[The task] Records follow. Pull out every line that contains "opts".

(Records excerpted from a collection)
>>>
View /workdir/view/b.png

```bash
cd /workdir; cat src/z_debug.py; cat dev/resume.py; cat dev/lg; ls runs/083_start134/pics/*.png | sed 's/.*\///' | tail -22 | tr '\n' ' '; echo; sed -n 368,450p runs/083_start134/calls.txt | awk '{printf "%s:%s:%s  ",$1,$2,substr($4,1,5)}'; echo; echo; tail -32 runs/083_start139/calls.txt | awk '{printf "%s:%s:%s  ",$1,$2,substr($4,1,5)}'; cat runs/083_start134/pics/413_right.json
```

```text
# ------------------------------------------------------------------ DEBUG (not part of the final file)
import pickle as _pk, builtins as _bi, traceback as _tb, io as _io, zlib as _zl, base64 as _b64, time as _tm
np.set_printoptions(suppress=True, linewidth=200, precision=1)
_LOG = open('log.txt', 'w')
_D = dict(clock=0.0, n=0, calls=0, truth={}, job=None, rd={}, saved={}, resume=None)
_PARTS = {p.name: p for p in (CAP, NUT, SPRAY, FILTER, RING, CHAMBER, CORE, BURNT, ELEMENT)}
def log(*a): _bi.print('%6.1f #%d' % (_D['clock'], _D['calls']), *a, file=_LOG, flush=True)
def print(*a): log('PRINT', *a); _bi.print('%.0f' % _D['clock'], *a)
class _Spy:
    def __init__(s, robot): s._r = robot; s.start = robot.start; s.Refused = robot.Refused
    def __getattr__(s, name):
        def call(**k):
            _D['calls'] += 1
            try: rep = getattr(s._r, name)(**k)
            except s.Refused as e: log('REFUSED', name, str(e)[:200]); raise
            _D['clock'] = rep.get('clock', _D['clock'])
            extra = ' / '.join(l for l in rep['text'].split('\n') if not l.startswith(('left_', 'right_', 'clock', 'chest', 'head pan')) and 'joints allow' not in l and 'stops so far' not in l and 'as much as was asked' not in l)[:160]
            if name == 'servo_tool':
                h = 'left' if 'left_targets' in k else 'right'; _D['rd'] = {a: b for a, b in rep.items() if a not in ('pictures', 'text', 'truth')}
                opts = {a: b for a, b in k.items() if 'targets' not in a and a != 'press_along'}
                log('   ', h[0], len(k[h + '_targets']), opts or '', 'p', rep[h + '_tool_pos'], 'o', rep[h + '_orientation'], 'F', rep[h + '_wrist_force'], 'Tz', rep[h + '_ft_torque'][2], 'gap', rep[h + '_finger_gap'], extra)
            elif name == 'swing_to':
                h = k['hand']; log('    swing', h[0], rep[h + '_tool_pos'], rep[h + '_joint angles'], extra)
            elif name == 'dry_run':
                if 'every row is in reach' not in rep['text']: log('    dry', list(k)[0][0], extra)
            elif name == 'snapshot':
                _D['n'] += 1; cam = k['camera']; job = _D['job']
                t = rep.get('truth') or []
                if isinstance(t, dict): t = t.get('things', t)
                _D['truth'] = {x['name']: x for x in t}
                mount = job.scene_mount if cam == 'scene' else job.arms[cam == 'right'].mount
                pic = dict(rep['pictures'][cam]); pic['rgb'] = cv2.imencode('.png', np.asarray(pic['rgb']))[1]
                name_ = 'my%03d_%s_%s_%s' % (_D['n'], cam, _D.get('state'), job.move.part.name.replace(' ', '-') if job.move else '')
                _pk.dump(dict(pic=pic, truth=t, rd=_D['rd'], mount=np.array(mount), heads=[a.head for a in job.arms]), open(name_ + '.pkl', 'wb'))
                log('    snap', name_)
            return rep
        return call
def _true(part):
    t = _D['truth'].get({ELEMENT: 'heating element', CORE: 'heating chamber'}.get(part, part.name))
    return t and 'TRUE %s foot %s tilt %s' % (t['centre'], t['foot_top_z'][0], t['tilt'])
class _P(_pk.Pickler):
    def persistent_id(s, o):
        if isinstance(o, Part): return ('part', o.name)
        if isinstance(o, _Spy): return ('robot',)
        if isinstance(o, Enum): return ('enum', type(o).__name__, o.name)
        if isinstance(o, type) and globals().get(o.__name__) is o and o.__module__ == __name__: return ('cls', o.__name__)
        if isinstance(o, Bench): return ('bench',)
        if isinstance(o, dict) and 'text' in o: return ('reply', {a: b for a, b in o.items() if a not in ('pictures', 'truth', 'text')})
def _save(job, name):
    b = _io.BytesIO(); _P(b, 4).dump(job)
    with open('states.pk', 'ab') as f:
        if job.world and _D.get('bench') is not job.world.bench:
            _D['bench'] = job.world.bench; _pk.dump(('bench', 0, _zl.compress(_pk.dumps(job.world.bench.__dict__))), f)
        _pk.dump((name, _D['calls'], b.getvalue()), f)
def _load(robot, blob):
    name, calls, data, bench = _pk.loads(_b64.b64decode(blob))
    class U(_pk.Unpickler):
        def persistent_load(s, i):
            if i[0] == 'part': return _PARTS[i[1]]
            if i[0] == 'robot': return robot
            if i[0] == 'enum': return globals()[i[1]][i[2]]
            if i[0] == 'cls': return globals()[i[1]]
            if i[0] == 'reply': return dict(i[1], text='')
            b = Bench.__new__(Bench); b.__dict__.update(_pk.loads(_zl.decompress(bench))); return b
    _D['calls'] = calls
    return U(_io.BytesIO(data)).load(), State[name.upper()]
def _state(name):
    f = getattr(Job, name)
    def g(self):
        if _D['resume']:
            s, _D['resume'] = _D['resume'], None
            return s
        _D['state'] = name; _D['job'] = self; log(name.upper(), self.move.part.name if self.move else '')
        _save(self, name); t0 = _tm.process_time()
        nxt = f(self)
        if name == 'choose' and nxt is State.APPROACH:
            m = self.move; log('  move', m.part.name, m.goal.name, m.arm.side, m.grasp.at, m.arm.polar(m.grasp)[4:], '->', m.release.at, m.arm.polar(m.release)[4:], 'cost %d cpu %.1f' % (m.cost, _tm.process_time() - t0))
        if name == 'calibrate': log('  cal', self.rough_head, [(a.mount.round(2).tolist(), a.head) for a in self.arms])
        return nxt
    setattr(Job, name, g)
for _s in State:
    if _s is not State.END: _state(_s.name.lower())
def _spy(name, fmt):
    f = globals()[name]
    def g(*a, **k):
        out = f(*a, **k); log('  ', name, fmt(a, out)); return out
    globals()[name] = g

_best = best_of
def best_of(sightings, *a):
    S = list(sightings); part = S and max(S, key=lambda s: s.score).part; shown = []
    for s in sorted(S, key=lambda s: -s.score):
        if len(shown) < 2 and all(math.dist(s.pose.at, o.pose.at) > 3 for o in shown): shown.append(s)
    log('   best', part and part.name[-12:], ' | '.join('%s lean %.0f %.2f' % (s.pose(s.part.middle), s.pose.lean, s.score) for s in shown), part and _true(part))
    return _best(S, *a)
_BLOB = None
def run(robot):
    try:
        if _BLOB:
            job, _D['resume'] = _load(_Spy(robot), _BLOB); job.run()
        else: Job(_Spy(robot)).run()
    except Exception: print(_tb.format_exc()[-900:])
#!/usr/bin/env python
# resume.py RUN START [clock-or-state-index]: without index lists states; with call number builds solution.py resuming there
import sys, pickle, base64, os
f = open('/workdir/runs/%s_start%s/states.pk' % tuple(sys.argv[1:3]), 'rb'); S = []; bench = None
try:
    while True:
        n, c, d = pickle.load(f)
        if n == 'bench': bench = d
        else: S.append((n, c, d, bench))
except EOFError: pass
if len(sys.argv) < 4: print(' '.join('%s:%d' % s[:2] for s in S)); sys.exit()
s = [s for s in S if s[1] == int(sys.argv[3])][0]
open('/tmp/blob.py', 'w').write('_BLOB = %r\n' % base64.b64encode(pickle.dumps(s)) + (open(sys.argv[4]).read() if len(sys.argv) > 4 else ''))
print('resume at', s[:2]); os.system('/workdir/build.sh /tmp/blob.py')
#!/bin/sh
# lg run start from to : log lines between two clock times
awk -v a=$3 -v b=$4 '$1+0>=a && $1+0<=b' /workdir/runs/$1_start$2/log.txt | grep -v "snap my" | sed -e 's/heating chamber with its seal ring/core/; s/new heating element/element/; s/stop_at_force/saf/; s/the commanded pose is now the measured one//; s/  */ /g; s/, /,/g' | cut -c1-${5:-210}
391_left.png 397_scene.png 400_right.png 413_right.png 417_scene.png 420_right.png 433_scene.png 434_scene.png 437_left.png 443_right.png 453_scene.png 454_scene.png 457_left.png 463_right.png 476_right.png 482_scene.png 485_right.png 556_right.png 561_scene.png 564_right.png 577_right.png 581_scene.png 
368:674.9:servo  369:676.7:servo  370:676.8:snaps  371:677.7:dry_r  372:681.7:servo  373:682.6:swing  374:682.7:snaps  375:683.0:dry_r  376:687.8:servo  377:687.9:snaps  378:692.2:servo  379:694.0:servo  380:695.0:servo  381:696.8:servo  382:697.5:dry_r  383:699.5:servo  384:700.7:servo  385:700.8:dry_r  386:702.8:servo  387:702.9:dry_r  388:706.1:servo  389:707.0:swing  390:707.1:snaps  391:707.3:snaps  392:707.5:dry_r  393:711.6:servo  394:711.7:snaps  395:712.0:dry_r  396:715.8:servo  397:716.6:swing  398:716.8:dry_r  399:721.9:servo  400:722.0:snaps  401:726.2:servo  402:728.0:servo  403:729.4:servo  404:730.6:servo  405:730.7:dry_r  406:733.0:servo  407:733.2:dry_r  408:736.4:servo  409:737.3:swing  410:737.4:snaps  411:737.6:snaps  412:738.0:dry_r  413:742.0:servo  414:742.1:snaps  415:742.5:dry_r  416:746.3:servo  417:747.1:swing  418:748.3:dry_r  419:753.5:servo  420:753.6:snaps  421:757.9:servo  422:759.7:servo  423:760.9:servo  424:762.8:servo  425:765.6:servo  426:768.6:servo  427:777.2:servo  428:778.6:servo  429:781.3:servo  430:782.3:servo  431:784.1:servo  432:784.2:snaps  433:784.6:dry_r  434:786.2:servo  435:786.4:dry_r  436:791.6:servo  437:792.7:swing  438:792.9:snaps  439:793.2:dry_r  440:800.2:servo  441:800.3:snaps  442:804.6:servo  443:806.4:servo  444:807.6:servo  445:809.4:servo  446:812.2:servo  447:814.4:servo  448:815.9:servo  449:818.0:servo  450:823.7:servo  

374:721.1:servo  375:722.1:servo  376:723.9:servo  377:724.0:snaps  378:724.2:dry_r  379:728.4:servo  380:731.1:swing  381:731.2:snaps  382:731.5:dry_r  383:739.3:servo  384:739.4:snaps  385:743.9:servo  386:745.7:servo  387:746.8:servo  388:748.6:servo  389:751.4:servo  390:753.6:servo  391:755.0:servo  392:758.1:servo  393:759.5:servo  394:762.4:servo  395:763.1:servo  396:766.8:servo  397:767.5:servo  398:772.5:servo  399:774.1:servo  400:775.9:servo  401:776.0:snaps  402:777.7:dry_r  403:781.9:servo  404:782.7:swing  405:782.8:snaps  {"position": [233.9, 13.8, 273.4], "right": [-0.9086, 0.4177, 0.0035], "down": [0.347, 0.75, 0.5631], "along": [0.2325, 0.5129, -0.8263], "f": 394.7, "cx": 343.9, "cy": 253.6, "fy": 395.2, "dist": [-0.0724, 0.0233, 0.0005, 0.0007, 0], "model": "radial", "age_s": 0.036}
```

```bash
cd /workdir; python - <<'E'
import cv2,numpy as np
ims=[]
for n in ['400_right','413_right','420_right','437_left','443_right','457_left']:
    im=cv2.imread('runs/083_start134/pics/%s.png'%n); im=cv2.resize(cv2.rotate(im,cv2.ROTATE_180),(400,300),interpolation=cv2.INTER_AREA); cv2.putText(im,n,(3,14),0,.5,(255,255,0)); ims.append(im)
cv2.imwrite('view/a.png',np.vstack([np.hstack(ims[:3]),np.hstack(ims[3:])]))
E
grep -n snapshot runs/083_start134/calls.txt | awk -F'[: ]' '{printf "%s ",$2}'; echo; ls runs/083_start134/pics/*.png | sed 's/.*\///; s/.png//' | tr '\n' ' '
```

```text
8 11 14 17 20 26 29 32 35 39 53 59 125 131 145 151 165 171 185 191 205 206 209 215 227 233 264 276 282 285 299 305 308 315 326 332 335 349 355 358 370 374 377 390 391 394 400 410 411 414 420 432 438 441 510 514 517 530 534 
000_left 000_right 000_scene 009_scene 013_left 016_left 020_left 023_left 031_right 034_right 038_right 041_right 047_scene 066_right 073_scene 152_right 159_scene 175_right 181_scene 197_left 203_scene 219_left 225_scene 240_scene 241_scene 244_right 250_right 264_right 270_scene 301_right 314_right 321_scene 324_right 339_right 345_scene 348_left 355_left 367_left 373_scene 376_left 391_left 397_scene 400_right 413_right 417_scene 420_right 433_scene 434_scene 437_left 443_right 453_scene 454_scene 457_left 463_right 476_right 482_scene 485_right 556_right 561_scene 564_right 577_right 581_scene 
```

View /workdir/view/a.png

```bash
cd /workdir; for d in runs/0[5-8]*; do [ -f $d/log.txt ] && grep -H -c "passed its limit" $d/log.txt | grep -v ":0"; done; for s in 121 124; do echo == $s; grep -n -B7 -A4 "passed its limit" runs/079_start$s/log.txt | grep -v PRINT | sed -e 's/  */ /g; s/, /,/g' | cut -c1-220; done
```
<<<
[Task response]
                opts = {a: b for a, b in k.items() if 'targets' not in a and a != 'press_along'}
                log('   ', h[0], len(k[h + '_targets']), opts or '', 'p', rep[h + '_tool_pos'], 'o', rep[h + '_orientation'], 'F', rep[h + '_wrist_force'], 'Tz', rep[h + '_ft_torque'][2], 'gap', rep[h + '_finger_gap'], extra)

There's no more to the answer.